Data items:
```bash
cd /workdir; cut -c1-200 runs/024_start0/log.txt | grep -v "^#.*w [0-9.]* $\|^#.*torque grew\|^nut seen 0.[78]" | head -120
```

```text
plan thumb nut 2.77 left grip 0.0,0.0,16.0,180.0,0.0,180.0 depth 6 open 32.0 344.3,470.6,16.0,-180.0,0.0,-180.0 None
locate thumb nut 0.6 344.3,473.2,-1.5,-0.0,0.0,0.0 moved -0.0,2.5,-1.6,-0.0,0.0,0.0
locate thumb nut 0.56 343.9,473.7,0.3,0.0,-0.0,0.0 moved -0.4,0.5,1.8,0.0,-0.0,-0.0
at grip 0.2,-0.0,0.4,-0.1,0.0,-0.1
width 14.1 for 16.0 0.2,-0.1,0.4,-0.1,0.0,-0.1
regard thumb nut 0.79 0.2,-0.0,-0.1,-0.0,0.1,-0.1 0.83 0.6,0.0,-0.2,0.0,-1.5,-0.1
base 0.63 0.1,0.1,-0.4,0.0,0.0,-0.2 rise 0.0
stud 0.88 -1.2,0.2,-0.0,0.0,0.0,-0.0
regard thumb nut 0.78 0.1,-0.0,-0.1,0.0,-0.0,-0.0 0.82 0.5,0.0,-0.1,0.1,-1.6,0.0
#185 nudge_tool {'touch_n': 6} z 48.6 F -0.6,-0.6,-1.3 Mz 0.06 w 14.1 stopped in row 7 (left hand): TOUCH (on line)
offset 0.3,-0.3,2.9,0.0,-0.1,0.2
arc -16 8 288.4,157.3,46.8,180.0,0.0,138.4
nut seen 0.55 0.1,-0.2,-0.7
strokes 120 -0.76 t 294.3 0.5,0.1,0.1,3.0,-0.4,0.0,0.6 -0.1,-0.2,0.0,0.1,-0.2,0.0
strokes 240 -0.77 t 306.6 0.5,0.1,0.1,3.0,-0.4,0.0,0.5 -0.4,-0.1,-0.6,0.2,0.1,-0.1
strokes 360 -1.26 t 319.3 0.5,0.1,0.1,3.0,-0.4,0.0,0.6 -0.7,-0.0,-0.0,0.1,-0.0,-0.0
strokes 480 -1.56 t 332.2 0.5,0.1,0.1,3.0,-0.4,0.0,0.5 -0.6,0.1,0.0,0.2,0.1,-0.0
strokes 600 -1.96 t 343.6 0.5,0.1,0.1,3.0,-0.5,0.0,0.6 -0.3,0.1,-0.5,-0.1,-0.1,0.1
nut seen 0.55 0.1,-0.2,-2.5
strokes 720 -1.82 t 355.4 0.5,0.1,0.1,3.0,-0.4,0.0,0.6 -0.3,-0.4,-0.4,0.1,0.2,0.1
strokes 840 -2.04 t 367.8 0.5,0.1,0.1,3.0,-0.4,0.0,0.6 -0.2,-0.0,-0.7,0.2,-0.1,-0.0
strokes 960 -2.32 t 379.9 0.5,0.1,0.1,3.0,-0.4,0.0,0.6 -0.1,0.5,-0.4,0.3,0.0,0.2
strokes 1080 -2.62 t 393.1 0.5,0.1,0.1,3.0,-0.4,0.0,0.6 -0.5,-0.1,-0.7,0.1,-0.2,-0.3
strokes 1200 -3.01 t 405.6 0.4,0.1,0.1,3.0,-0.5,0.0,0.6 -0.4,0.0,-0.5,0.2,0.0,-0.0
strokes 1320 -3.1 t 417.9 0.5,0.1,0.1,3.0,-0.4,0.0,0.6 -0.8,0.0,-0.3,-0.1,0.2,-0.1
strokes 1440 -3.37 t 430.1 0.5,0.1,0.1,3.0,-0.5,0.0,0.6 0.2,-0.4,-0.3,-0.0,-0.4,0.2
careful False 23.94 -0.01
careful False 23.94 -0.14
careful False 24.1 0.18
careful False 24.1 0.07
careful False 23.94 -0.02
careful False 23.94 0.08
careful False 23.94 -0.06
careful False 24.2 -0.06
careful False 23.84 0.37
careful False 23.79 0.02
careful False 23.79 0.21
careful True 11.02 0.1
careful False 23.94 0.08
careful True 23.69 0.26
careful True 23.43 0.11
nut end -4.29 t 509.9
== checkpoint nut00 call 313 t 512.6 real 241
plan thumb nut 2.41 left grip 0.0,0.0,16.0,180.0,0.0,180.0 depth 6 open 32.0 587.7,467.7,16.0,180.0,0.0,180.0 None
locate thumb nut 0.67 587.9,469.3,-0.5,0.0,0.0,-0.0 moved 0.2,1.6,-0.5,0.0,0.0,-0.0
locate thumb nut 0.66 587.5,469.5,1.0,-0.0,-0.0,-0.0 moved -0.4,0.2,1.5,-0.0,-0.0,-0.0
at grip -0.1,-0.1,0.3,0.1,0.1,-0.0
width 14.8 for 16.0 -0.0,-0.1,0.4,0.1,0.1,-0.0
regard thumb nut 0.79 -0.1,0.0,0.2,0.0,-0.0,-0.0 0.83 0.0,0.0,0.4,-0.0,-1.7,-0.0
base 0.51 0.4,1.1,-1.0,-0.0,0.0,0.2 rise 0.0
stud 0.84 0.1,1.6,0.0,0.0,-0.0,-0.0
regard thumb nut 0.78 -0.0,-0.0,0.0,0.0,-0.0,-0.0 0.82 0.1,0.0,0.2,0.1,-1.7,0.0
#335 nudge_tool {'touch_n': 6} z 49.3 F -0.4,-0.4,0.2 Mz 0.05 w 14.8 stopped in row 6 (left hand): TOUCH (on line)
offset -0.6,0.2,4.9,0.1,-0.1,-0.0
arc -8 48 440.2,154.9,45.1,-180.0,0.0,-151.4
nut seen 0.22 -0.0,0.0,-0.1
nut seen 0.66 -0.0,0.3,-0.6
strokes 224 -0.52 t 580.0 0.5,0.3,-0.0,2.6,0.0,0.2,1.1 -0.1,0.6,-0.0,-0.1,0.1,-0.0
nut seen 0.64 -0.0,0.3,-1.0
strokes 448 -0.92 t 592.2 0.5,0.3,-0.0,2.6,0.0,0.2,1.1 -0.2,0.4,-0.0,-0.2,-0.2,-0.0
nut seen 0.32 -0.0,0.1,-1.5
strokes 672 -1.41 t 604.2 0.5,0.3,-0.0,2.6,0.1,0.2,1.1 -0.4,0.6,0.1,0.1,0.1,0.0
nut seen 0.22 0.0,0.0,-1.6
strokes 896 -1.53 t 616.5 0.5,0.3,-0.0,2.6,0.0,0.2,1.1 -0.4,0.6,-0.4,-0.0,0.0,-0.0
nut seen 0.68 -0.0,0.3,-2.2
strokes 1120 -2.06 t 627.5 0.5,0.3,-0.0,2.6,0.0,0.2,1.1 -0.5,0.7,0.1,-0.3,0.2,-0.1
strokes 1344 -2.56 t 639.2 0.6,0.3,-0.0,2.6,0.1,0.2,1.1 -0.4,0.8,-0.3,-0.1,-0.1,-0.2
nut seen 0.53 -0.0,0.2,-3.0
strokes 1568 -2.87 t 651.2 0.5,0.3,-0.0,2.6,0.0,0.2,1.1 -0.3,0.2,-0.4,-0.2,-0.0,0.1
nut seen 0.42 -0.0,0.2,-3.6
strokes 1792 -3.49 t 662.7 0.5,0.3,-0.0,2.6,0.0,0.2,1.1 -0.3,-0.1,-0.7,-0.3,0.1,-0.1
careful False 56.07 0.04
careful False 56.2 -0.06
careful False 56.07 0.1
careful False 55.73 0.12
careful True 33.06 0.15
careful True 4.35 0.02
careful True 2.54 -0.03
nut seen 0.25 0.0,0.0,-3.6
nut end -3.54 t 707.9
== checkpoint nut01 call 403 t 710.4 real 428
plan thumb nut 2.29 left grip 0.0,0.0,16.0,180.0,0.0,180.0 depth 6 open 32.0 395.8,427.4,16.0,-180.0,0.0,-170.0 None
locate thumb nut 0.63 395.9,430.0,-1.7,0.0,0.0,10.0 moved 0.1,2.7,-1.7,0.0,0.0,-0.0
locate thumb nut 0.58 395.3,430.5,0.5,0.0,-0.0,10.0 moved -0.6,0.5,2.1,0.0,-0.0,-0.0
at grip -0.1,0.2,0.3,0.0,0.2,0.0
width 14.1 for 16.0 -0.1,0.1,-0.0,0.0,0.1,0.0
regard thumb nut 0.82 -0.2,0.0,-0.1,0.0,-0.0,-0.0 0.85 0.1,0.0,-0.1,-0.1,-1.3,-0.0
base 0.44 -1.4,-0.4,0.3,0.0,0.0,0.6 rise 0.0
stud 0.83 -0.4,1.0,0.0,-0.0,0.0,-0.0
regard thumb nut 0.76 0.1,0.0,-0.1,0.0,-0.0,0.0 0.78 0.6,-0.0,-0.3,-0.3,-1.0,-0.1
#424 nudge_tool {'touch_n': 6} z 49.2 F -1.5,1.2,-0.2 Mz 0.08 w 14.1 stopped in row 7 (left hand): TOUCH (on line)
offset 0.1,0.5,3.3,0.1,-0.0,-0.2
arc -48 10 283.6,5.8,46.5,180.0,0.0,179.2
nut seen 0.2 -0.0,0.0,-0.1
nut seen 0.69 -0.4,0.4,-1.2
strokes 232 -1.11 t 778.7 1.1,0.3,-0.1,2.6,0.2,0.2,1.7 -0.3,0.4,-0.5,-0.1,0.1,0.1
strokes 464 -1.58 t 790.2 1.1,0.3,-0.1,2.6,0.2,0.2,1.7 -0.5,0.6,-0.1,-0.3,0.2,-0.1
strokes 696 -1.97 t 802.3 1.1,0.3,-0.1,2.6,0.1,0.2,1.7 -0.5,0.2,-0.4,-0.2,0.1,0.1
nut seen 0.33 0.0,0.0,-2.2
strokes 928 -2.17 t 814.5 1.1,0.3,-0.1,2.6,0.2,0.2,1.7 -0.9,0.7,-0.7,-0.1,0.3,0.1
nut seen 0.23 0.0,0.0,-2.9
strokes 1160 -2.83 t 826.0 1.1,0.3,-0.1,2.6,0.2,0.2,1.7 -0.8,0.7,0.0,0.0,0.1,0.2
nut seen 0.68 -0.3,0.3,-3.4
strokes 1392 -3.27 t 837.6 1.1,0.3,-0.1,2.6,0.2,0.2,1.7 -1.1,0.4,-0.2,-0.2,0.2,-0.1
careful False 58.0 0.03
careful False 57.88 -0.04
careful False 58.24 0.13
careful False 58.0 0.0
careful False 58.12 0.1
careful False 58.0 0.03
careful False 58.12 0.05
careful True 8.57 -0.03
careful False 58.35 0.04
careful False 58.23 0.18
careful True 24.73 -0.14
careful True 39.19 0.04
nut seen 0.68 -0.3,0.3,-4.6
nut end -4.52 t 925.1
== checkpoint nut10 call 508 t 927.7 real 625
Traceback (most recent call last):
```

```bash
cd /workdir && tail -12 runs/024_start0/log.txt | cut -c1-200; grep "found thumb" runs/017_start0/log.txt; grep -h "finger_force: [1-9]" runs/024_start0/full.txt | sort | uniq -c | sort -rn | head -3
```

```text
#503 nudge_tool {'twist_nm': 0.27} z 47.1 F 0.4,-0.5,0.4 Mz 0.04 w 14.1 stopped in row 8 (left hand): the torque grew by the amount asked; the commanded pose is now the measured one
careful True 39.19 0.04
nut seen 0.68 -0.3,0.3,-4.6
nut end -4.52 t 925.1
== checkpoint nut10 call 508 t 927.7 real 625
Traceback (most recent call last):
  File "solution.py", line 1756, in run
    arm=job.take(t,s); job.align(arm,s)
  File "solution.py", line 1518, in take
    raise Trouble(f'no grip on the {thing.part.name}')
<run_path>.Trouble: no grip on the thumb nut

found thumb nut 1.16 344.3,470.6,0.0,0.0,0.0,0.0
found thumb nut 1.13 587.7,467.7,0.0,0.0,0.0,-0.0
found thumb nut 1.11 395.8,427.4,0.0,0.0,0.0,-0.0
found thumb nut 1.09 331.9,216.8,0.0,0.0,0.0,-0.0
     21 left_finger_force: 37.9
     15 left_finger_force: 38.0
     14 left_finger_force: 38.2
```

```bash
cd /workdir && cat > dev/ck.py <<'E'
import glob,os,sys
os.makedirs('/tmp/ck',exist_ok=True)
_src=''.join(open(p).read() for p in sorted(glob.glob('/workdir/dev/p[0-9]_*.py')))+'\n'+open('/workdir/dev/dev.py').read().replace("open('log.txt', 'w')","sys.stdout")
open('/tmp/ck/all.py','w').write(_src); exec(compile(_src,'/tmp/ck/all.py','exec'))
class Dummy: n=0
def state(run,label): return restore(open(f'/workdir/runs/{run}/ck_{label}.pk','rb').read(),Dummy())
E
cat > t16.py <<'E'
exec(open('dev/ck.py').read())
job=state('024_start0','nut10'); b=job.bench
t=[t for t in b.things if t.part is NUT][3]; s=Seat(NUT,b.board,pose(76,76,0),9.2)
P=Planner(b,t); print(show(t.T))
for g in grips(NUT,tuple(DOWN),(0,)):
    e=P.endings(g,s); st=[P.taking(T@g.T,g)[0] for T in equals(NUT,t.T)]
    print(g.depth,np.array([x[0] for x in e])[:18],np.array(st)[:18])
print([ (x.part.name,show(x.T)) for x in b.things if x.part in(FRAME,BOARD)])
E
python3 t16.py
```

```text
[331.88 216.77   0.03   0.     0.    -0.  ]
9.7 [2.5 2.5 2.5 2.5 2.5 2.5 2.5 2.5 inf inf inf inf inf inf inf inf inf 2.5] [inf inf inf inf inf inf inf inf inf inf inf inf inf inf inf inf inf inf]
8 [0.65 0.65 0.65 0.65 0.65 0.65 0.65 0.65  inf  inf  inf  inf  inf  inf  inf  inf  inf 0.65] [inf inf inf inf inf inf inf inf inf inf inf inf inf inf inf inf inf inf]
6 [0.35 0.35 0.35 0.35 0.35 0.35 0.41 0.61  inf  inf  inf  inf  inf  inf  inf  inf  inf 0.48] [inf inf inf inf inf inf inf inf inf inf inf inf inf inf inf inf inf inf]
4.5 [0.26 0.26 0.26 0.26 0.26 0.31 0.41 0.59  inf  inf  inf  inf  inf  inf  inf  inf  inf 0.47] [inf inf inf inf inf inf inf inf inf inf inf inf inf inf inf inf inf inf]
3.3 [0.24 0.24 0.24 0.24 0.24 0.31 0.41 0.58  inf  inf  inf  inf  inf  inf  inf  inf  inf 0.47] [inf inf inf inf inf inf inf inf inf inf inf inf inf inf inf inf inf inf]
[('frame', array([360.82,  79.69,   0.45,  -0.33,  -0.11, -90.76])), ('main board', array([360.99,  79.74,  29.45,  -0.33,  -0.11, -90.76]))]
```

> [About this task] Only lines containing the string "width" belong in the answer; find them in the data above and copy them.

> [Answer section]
width 14.1 for 16.0 0.2,-0.1,0.4,-0.1,0.0,-0.1
width 14.8 for 16.0 -0.0,-0.1,0.4,0.1,0.1,-0.0
width 14.1 for 16.0 -0.1,0.1,-0.0,0.0,0.1,0.0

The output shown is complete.